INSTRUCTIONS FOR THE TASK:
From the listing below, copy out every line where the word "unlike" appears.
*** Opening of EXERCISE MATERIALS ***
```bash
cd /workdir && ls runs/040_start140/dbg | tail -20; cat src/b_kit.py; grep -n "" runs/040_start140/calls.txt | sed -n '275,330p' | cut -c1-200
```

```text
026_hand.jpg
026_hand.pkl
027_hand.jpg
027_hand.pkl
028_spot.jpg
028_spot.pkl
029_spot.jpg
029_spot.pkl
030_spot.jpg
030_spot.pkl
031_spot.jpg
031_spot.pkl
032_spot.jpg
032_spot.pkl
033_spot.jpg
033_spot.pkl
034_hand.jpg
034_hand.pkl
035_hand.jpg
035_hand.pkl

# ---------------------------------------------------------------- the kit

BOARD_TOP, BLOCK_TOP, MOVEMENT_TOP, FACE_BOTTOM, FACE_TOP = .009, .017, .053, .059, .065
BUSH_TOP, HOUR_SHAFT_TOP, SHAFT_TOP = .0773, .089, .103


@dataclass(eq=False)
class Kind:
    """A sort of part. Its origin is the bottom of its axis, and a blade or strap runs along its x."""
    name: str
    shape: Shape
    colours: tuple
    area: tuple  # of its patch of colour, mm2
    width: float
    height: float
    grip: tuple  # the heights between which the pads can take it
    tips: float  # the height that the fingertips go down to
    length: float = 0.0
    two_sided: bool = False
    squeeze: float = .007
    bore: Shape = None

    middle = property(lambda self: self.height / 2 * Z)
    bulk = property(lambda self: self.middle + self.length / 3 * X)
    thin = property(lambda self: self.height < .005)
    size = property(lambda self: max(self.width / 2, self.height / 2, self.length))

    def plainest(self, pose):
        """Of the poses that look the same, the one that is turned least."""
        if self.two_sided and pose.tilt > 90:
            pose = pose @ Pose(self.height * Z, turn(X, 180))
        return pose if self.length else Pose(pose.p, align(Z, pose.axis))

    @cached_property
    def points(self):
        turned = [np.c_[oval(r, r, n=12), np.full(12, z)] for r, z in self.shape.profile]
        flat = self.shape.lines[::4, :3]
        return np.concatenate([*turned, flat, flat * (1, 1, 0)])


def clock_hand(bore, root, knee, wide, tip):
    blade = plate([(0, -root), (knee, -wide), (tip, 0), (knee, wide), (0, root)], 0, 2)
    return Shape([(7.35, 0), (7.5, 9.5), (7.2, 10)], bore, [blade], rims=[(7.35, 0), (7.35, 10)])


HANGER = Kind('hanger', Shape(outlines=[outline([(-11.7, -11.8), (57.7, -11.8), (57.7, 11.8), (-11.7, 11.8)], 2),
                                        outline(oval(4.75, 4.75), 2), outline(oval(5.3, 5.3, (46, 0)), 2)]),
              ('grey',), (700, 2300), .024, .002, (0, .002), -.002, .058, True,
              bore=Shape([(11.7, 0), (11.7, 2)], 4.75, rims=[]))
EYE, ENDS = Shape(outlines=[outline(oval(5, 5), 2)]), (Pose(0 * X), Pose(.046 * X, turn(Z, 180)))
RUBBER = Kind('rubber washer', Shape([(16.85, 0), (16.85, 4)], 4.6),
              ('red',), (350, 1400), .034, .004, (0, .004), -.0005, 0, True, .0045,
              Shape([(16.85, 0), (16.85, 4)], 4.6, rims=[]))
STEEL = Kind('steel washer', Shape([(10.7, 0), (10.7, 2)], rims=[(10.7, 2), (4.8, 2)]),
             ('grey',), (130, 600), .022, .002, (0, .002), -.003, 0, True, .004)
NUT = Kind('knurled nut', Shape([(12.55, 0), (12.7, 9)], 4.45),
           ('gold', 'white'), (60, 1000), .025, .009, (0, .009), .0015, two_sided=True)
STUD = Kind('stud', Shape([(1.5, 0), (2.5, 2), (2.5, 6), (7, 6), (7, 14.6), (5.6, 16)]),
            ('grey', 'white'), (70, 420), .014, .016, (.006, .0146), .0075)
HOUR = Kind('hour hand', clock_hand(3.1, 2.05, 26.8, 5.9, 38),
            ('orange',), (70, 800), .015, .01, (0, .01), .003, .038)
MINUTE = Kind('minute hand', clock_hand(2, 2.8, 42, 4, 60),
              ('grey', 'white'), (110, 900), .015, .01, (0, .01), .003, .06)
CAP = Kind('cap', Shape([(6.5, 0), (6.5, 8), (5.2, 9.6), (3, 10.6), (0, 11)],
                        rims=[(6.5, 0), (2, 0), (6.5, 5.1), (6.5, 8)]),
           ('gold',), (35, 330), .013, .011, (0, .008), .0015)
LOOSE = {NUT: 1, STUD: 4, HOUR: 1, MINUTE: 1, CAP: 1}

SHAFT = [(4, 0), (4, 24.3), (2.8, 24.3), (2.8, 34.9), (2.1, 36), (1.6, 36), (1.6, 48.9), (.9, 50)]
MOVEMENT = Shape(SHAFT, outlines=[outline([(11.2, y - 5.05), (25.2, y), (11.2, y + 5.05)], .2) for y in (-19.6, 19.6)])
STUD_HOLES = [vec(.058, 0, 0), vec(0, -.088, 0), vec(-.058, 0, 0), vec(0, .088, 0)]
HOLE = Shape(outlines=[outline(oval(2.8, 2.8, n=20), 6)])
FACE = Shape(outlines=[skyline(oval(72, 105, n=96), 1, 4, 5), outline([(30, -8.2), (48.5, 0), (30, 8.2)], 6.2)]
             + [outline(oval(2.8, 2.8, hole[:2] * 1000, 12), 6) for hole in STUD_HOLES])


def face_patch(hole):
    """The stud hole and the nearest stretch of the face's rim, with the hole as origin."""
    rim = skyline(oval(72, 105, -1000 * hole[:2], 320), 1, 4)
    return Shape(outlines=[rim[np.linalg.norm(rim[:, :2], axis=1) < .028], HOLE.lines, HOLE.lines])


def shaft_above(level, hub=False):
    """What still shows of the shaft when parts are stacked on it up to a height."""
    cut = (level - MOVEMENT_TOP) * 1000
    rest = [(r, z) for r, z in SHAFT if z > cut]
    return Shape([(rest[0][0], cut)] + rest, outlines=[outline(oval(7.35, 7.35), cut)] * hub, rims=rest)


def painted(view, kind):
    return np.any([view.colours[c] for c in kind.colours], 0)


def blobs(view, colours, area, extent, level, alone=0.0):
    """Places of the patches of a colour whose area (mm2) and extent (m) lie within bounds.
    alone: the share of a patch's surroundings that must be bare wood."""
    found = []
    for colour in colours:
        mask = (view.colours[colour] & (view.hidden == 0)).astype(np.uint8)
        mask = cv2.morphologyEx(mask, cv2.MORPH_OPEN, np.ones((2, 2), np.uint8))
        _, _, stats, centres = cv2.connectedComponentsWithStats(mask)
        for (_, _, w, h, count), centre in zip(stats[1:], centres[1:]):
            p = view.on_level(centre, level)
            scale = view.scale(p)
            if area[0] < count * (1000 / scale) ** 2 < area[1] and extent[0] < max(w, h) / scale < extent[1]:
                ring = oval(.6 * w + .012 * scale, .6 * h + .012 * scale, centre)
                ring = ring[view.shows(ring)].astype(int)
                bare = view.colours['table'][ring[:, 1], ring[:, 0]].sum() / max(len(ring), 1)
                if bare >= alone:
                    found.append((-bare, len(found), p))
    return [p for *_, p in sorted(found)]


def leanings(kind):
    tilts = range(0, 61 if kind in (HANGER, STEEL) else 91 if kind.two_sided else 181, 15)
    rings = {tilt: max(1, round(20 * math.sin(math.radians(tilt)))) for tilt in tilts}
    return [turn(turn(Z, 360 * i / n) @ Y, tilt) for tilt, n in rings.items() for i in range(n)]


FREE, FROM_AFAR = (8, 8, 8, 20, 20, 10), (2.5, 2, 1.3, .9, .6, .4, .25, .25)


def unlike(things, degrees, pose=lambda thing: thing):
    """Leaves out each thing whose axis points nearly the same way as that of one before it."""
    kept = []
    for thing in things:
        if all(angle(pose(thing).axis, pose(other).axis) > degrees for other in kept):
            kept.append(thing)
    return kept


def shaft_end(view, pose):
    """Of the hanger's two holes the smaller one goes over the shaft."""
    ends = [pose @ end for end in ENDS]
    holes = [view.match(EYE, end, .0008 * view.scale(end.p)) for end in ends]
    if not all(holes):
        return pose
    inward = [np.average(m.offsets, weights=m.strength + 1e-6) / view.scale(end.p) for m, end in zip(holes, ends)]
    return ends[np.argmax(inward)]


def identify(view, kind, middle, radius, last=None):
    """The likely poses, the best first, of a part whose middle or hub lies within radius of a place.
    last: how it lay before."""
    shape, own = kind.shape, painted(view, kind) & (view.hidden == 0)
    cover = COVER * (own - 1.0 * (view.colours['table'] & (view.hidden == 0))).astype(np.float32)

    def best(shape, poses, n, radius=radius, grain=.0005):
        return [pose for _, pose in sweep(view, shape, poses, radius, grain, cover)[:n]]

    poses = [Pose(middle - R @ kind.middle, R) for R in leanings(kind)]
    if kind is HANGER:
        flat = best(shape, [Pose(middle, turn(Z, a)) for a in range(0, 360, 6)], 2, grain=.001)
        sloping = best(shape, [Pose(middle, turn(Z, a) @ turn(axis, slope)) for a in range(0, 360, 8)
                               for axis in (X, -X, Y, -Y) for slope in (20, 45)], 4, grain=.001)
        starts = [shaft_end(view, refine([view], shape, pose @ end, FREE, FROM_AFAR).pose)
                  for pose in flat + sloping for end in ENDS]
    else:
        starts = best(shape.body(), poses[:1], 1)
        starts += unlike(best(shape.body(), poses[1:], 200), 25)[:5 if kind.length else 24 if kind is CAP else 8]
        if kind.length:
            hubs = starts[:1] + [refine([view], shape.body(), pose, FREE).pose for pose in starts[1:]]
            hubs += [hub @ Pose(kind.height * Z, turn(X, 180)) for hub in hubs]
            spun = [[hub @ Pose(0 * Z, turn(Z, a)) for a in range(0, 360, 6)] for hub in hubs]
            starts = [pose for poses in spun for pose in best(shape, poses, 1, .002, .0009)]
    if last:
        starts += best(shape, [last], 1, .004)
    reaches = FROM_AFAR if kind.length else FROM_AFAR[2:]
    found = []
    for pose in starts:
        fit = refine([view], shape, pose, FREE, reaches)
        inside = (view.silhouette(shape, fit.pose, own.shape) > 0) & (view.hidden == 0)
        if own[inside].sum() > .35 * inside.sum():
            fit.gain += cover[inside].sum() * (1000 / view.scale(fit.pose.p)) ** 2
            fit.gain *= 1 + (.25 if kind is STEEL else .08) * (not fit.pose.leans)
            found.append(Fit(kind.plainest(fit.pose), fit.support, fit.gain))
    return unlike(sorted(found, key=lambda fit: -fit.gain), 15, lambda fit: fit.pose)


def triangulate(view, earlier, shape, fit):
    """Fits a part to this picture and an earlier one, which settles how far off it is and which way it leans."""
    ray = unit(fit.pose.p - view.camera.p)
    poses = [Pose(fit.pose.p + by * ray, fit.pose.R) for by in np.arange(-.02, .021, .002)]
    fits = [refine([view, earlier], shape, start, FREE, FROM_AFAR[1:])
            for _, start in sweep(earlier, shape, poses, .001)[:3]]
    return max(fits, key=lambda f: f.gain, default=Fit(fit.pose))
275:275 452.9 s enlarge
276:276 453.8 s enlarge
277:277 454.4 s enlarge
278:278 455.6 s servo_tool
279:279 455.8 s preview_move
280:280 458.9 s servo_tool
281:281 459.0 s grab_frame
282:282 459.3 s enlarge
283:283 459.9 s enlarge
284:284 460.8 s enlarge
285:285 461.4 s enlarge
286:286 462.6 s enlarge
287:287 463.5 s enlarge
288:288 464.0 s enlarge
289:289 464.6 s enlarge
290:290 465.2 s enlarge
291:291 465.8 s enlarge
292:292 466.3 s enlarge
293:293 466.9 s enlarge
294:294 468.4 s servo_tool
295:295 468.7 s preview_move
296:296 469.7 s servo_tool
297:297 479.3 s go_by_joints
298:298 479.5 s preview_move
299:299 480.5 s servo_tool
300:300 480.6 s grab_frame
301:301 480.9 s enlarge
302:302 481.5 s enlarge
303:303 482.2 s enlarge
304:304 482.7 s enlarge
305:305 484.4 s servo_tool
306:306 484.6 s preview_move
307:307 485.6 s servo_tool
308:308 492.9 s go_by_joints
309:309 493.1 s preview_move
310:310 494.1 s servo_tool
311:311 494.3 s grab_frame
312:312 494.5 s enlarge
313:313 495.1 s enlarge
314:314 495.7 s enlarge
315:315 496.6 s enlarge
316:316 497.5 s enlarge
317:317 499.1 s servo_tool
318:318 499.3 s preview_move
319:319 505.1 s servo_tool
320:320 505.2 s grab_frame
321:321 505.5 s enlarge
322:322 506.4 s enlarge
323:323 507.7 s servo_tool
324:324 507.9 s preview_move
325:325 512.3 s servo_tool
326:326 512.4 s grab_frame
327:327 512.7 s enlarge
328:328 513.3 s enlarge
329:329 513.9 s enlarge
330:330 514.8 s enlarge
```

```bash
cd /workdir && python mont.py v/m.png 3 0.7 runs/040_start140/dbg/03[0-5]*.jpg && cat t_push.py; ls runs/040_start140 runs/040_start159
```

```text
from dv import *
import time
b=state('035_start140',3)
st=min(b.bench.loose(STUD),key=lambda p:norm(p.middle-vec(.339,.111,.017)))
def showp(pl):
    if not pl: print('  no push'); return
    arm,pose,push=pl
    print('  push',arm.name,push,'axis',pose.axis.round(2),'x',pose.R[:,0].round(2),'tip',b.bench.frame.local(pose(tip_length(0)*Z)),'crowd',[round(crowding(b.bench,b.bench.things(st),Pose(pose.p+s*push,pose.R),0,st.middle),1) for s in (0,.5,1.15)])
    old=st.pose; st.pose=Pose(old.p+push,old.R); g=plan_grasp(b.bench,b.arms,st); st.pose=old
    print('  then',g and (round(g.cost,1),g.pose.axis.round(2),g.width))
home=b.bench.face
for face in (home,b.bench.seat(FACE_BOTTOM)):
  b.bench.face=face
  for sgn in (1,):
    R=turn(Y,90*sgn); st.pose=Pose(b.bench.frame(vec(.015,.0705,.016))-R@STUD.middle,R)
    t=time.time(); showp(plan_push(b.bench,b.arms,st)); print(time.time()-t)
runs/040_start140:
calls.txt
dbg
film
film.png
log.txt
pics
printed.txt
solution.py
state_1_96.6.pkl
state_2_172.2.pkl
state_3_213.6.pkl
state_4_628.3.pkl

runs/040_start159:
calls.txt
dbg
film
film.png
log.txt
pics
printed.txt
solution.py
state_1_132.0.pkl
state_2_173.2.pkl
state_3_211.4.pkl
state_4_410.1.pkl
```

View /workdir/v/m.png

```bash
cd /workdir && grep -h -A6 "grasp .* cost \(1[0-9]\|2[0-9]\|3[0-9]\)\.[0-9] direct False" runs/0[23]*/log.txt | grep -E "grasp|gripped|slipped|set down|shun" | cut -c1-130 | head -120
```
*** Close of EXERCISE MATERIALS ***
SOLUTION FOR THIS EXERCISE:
def unlike(things, degrees, pose=lambda thing: thing):
        starts += unlike(best(shape.body(), poses[1:], 200), 25)[:5 if kind.length else 24 if kind is CAP else 8]
    return unlike(sorted(found, key=lambda fit: -fit.gain), 15, lambda fit: fit.pose)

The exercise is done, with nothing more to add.